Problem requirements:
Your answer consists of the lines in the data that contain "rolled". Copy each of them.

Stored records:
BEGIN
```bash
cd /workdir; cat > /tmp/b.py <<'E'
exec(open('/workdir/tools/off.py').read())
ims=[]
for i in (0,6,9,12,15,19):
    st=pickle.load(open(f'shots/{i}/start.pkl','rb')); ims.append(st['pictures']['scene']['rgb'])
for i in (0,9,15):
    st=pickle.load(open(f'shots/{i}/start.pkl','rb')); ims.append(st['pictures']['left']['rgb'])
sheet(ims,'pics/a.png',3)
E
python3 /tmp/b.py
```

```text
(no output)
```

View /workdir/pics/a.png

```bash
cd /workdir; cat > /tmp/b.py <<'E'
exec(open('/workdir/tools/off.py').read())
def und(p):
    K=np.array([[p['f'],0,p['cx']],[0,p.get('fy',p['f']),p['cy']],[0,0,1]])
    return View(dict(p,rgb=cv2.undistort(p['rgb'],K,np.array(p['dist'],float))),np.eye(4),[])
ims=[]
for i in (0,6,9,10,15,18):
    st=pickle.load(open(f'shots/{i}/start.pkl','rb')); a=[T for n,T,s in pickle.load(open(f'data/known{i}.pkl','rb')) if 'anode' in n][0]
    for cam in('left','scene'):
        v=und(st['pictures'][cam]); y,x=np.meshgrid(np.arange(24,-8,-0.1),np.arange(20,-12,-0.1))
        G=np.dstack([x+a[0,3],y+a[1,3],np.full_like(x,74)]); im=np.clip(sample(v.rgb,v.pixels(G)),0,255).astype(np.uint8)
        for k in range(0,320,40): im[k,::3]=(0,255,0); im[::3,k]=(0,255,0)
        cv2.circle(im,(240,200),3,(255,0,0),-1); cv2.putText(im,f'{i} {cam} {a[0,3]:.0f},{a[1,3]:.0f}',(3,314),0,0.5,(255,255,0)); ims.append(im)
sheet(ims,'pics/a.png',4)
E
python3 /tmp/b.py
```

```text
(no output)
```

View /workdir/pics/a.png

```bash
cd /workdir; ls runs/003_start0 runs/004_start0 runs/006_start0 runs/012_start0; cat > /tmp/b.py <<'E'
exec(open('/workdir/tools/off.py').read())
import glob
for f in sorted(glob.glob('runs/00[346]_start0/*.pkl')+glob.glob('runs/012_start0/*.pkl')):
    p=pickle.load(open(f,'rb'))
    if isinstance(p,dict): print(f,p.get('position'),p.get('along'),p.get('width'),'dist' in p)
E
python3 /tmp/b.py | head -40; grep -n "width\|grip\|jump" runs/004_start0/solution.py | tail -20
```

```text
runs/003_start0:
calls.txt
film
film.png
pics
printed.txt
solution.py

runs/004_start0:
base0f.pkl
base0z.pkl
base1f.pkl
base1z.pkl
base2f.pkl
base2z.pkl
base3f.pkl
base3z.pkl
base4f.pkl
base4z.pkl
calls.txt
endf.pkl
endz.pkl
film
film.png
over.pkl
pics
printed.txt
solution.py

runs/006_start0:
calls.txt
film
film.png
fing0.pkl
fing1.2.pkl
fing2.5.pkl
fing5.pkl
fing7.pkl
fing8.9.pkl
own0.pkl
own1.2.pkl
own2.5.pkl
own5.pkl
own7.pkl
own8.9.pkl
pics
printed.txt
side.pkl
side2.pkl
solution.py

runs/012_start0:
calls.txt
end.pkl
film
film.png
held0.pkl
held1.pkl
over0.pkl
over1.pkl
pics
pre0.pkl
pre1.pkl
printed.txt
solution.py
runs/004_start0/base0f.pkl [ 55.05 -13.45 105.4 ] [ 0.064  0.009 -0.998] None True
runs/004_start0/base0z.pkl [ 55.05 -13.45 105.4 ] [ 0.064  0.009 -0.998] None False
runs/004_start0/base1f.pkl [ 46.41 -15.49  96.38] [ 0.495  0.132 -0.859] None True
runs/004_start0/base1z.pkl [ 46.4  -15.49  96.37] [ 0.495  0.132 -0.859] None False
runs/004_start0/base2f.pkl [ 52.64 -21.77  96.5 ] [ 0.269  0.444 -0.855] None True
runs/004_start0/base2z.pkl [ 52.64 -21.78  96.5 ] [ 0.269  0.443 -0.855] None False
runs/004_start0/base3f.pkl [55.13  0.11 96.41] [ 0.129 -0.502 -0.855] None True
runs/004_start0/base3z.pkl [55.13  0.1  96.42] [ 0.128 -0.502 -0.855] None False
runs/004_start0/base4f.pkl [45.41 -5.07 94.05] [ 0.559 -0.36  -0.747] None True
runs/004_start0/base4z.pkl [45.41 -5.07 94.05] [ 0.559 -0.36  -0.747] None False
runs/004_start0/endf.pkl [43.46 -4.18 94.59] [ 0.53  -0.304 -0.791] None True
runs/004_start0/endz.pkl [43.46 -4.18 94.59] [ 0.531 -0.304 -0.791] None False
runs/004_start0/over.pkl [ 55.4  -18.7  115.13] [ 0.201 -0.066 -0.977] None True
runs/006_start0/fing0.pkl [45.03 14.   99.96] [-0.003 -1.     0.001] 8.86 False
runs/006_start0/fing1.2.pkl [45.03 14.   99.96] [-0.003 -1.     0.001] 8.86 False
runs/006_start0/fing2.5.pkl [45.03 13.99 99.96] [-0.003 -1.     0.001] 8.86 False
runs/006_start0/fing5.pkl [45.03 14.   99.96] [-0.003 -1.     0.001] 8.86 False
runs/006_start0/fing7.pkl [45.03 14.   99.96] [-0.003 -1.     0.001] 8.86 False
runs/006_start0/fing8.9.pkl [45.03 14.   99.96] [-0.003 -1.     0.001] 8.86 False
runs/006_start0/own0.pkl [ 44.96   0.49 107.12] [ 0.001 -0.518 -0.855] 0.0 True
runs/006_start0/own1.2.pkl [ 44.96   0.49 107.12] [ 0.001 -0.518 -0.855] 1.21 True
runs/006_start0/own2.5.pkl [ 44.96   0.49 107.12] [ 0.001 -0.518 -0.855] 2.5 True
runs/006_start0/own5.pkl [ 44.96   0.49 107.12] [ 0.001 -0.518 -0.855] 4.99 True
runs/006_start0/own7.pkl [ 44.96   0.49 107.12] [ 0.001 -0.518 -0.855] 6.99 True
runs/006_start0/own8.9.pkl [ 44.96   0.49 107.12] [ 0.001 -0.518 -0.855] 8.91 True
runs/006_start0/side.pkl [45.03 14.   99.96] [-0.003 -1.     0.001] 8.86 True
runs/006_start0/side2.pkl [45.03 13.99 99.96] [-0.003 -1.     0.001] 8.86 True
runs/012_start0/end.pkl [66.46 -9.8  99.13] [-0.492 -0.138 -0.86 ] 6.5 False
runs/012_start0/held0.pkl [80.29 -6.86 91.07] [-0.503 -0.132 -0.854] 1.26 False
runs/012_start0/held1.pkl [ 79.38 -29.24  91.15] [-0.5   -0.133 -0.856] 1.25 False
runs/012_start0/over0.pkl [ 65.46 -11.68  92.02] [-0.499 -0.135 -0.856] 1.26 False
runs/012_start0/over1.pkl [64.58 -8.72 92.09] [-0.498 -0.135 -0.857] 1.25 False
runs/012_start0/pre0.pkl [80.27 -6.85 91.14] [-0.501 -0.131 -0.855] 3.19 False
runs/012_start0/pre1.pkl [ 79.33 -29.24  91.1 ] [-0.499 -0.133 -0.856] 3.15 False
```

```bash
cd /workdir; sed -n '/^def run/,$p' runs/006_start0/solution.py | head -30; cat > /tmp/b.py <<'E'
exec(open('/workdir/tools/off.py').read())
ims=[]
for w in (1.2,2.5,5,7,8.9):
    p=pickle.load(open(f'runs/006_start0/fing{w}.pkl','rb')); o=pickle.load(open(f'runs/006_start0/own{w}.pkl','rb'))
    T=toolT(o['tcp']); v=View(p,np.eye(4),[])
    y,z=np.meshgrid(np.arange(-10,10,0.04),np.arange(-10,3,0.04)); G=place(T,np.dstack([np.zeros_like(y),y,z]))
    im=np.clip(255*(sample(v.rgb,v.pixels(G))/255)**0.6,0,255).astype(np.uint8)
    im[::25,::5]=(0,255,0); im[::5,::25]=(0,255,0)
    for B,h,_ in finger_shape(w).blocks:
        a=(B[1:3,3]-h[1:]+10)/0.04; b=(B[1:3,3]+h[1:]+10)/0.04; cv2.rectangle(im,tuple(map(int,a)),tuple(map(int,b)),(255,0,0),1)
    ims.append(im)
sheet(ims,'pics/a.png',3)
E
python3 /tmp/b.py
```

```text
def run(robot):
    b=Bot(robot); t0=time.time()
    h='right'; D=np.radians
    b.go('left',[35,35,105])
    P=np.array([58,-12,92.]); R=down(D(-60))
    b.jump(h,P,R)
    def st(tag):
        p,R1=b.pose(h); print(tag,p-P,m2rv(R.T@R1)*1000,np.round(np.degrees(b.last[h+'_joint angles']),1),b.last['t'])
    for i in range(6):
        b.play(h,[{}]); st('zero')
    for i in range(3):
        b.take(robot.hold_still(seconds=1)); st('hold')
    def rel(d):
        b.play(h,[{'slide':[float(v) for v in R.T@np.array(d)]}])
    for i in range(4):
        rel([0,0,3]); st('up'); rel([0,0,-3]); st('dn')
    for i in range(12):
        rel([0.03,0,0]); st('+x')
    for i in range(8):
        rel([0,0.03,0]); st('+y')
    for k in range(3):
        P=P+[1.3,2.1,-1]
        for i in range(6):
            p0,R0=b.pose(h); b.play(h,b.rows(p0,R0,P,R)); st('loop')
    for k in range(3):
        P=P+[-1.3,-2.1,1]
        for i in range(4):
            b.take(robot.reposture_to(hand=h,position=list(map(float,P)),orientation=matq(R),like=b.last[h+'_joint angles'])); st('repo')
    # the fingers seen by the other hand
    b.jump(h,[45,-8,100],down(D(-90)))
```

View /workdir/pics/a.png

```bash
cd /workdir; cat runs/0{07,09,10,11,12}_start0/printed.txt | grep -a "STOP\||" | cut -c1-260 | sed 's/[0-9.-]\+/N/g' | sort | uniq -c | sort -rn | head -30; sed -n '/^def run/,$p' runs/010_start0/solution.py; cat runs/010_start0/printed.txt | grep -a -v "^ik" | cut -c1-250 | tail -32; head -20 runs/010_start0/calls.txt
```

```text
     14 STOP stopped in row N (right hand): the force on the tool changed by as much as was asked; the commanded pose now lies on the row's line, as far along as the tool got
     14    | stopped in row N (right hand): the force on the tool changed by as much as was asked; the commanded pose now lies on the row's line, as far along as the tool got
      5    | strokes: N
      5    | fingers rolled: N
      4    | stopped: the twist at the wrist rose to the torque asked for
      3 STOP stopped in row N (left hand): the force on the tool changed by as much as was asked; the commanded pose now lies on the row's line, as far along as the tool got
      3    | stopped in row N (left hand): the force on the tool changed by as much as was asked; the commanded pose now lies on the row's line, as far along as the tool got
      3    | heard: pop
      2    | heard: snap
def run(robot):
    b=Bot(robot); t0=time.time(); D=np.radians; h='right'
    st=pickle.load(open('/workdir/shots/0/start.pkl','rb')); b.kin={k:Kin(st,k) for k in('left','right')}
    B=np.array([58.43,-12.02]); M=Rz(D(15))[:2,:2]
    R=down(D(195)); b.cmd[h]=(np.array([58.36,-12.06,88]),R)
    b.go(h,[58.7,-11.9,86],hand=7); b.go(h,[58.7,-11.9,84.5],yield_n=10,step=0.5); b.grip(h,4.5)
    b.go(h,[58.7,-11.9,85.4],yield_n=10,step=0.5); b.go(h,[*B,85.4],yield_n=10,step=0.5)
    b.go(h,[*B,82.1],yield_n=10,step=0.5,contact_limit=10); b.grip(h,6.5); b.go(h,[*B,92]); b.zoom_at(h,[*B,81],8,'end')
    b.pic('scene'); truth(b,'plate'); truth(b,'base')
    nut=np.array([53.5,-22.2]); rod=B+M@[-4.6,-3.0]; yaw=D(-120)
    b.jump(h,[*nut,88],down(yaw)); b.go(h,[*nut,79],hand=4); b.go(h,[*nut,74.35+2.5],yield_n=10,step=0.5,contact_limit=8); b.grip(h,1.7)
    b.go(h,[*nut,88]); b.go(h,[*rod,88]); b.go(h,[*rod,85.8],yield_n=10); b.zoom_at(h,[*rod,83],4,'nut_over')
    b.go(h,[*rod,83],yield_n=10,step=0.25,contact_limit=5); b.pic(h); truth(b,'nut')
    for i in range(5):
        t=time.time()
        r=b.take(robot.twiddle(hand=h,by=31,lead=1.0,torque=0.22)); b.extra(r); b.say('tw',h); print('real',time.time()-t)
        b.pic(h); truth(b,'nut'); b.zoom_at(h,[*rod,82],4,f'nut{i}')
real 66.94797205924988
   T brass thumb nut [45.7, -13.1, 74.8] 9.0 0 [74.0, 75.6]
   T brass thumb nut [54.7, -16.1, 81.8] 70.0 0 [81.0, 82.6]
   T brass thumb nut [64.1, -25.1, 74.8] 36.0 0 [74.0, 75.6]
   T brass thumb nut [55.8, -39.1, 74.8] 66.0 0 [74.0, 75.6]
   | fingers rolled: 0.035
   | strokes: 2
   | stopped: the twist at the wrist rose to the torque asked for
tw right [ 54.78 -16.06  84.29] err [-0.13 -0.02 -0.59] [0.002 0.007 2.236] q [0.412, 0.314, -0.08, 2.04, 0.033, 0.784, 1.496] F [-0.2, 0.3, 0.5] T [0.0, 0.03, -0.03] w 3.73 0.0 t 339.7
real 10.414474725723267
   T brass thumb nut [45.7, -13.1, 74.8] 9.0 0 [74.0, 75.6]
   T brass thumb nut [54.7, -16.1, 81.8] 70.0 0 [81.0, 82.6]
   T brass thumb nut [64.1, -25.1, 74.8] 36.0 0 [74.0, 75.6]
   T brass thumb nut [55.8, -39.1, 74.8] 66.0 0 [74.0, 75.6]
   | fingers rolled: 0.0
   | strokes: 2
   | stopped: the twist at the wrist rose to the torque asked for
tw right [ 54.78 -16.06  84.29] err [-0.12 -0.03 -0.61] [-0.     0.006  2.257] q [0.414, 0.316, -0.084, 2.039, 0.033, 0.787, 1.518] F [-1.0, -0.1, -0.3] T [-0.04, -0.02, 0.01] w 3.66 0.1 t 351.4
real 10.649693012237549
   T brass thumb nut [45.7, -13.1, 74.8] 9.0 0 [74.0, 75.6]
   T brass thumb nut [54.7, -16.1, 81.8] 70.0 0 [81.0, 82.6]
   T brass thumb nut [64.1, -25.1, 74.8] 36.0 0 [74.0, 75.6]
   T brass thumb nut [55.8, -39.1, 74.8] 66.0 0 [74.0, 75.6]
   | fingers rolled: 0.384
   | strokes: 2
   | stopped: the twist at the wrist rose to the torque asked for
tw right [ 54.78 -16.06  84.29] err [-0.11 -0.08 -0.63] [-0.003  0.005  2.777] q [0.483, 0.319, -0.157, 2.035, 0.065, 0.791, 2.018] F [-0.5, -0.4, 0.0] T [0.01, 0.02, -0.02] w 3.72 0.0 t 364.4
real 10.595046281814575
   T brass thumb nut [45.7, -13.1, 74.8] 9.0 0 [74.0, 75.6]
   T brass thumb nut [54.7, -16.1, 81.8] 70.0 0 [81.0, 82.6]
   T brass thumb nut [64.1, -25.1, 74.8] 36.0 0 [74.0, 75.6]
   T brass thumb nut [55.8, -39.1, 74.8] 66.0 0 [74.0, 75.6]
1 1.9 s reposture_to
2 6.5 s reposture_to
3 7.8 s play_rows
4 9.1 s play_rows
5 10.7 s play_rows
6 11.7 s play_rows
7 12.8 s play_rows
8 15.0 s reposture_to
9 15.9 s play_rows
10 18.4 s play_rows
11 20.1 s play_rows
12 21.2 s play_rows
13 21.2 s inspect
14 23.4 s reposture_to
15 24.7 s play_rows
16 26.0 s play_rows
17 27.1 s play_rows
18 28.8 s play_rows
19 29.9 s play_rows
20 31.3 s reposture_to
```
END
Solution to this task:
      5    | fingers rolled: N
   | fingers rolled: 0.035
   | fingers rolled: 0.0
   | fingers rolled: 0.384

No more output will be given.